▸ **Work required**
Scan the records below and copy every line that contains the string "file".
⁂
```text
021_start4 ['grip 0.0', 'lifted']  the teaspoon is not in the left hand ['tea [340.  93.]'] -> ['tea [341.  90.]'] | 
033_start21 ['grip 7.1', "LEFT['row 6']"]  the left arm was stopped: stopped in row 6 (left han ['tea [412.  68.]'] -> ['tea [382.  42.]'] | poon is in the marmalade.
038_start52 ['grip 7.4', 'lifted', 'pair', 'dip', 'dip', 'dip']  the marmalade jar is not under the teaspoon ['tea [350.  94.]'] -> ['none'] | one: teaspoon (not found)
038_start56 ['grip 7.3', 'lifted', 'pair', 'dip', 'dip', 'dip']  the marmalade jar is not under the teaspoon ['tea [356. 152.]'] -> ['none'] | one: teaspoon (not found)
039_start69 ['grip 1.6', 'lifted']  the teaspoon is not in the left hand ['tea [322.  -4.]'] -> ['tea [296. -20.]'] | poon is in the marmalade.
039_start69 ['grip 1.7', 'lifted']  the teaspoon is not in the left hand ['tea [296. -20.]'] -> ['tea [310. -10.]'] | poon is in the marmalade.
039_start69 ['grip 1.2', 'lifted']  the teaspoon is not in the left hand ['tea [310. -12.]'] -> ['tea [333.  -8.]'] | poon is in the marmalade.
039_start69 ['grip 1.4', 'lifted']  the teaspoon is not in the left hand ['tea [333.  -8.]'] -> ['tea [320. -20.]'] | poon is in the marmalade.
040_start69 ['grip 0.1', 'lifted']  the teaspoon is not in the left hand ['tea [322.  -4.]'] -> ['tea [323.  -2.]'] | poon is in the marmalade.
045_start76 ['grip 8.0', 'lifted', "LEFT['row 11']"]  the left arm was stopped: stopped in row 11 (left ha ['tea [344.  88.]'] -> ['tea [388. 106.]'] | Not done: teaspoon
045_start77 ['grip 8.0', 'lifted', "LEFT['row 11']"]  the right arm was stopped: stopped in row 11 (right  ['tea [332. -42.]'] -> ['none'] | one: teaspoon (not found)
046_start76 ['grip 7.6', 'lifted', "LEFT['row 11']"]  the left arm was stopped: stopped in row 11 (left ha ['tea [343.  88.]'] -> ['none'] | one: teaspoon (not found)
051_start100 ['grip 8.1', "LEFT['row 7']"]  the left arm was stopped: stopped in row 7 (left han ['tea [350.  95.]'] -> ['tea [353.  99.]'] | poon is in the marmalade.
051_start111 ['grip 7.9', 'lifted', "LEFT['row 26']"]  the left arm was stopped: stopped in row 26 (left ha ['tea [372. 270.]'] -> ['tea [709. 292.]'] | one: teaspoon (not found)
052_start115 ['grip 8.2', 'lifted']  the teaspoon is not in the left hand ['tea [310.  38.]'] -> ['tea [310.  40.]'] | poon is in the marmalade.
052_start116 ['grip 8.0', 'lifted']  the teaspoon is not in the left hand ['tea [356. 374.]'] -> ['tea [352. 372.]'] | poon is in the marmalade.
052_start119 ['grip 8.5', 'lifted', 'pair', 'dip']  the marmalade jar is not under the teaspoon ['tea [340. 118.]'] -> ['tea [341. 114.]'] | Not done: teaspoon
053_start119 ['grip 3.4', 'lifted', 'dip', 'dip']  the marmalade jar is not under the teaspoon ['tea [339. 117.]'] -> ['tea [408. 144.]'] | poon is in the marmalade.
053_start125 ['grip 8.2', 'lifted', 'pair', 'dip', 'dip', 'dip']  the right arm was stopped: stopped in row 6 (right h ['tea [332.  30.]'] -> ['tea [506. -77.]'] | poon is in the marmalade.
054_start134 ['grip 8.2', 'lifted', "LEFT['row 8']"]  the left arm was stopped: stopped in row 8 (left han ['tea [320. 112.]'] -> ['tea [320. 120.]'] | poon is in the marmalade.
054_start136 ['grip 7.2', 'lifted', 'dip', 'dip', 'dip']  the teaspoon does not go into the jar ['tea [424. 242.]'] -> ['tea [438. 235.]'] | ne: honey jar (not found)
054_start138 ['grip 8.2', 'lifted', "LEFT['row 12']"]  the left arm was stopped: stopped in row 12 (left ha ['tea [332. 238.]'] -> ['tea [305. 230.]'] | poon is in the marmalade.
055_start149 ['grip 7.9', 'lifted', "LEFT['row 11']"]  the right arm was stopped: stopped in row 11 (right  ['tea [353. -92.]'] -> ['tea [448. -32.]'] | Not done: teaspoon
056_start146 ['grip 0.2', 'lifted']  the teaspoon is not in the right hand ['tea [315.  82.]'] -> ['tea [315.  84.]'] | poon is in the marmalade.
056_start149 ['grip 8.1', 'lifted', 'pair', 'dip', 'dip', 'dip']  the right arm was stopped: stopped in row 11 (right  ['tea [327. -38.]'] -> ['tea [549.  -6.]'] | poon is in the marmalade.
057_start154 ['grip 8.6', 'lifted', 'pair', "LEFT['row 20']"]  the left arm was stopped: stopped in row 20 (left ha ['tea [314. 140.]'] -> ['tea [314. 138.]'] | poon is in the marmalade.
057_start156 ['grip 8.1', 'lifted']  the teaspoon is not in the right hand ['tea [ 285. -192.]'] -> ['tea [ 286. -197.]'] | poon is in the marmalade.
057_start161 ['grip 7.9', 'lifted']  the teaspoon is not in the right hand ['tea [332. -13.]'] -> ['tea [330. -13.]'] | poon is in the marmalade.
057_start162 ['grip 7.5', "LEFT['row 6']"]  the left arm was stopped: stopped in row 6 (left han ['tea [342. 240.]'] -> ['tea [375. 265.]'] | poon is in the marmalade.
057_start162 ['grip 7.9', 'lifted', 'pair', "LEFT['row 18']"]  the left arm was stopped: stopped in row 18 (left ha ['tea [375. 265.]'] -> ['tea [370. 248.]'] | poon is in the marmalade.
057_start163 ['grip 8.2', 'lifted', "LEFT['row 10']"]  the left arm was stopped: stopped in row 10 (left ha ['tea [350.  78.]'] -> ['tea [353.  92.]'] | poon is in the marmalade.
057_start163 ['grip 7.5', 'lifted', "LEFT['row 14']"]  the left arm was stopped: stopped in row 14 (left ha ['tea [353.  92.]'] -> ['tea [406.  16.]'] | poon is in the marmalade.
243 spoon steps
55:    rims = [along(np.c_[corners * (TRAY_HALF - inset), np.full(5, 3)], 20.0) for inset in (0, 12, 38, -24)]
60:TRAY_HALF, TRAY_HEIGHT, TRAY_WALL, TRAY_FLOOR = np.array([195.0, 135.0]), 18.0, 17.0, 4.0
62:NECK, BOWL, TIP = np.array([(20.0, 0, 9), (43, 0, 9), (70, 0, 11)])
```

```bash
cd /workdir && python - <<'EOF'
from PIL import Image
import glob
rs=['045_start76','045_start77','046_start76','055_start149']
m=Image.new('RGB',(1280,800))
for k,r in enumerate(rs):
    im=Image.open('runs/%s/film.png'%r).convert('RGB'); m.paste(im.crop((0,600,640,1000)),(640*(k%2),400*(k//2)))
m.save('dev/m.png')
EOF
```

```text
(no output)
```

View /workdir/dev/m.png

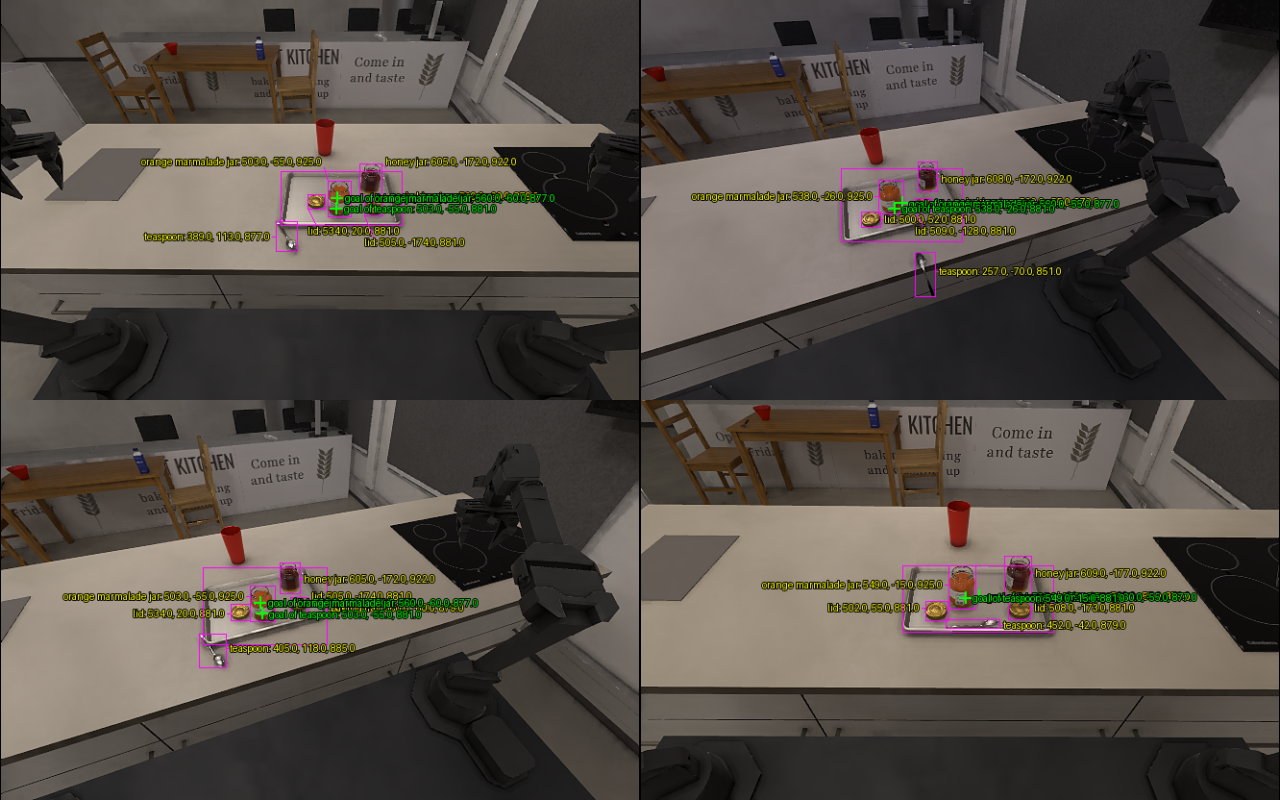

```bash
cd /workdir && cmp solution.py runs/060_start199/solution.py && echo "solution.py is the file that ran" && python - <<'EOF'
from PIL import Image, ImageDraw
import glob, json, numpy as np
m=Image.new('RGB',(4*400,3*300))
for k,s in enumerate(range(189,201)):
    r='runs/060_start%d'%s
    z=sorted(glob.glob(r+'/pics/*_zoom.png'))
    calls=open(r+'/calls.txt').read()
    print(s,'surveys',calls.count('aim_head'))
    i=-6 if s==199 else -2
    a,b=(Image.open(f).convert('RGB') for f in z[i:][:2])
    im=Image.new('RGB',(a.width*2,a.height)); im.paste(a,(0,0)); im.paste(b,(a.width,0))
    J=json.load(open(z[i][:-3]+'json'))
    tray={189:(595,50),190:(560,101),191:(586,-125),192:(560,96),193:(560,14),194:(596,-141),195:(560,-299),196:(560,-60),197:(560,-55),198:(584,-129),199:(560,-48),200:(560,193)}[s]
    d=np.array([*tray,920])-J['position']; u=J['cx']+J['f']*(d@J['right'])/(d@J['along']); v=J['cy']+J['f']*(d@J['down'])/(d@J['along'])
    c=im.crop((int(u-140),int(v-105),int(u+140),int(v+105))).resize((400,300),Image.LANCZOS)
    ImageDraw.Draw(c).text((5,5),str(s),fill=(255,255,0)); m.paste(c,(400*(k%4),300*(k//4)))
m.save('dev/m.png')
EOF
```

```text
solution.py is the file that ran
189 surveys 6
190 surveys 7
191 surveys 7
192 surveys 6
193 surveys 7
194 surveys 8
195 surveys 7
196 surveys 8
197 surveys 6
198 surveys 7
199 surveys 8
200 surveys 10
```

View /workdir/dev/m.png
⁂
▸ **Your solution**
cd /workdir && cmp solution.py runs/060_start199/solution.py && echo "solution.py is the file that ran" && python - <<'EOF'
solution.py is the file that ran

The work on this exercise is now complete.